Snoke didn't even complete Kylo's training because he didn't want him to go full Sith/Dark, IMO. He wants him conflicted and unbalanced because then he is easier to control. Abuse victims never seem to get anything right, because as long as they keep on failing they'll depend on their abusers. Kylo's training wasn't supposed to be completed, not ever.
Kylo is in love with Rey, I know this wouldn't be possible in RL but SW is a fairy tale and he's coded as someone deeply in love, but he didn't enter that throne room with the idea of killing Snoke, just like Rey didn't imagine the Light Side without Luke and Leia and leading the Resistance herself. I think it's the same with Kylo, he was still trapped in Snoke's grasp and only beginning to realise he'd become his slave, so he thinks Rey will turn and they'll be both in the DS. As I see it, only his love for Rey and the hope for her loving him back made it possible for him to kill his tormentor.
I guess Han opened the first crack in his armour, coming back for him as he'd probably wanted so many times (“Han Solo. I've been waiting for this day for a long time.”) but he wasn't still ready to break the chain of abuse and manipulation he'd suffered for years. Then there comes Rey, she also comes to his rescue. She loves him too, what's more, she believes in him like nobody else did before. This is a huge difference and Han already opened his eyes to some extent telling him Snoke was using him and then he'd crush him. This time he takes a huge step and kills his abuser but it still isn't enought.

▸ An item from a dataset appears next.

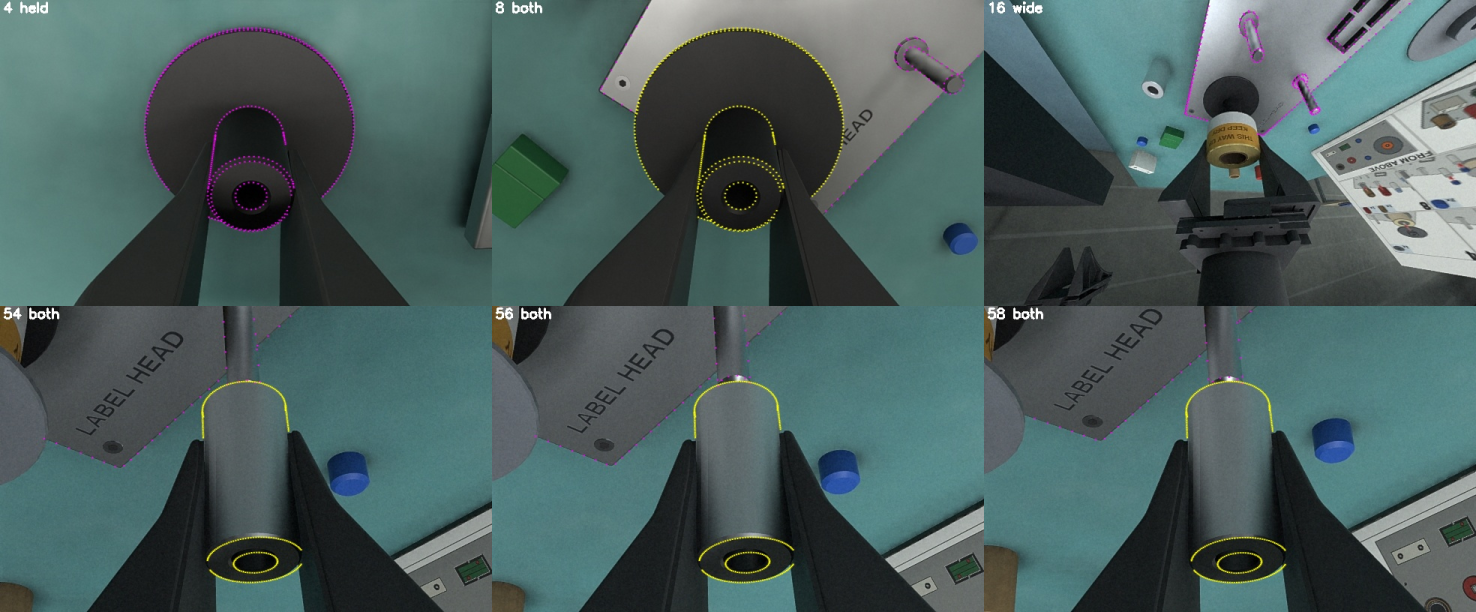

Why not? Maybe because TLJ is the second movie in a trilogy, maybe because this is a fairy tale and three times is the charm. Either way, it's too soon for Kylo to join Rey, not yet. He proposed twice and two people who loved him came to his rescue but his proposals were rejected (twice) and the rescue missions didn't succeed (twice). In IX the "spell" will be broken. The spell, the chain of abuse/conditioning and it's consequences on Ben's psyche, it's the same, it'll be broken and the prodigal son will come back.
The question is where he'll return to, because the Galaxy can't be seen in black and white any more, so Kylo's Dark Side (which includes his sensuality, his passion, his bursts of anger or even his being overly emotional can't be crushed because that's who he is, with lights and shadows.
This story is about balance and love, about loving (like Rose loves Finn) and setting all living things free (like Rose does with the space horses).
Many people say Ben Solo has to save himself and he does, but he needs help. Rey is the only one who understand this and is willing to send herself to him in a pod to set him free. Someone still could come back, with Rey's help, like Mazz said.
This story is telling us Ben needed help and never got it, that sometimes people need help to save themselves and loving them is not enough because they also need support and acceptance. Otherwise they remain hopeless and lost in the Dark.
The storylines are intertwined and FinnRose is telling us what we can expect from Reylo because they are very much like Kylo and Rey and their stories are moving in the same direction. Also, Rose teaches Finn and the audience what really matters, saving what we love.
When they destroy the casino, during their unfulfilled mission, Finn is happy to have caused all that damage at least, but Rose teaches him that is empty, that what makes it worth it is setting the horses free. In the end this is what matters because there'll be more battles, the rich people in the casino will rebuild it again and go on selling weapons to both sides, so the Resistance is a long distance race and it's necessary to try once and again, but without forgetting those we love.
And this is where the Golden Trio failed. Although they were role models for the whole Galaxy they didn't manage to save what they loved, Ben Solo. And Ben was their future, their only hople, because this is what our children are, this is what young people are, hope for the future.
This doesn't make them bad, just human. What Luke did to Ben was his darkest moment, but he isn't evil, just human. If Han, Luke and Leia's failures and mistakes can be forgiven, what about Ben's? I hope he can be forgiven too.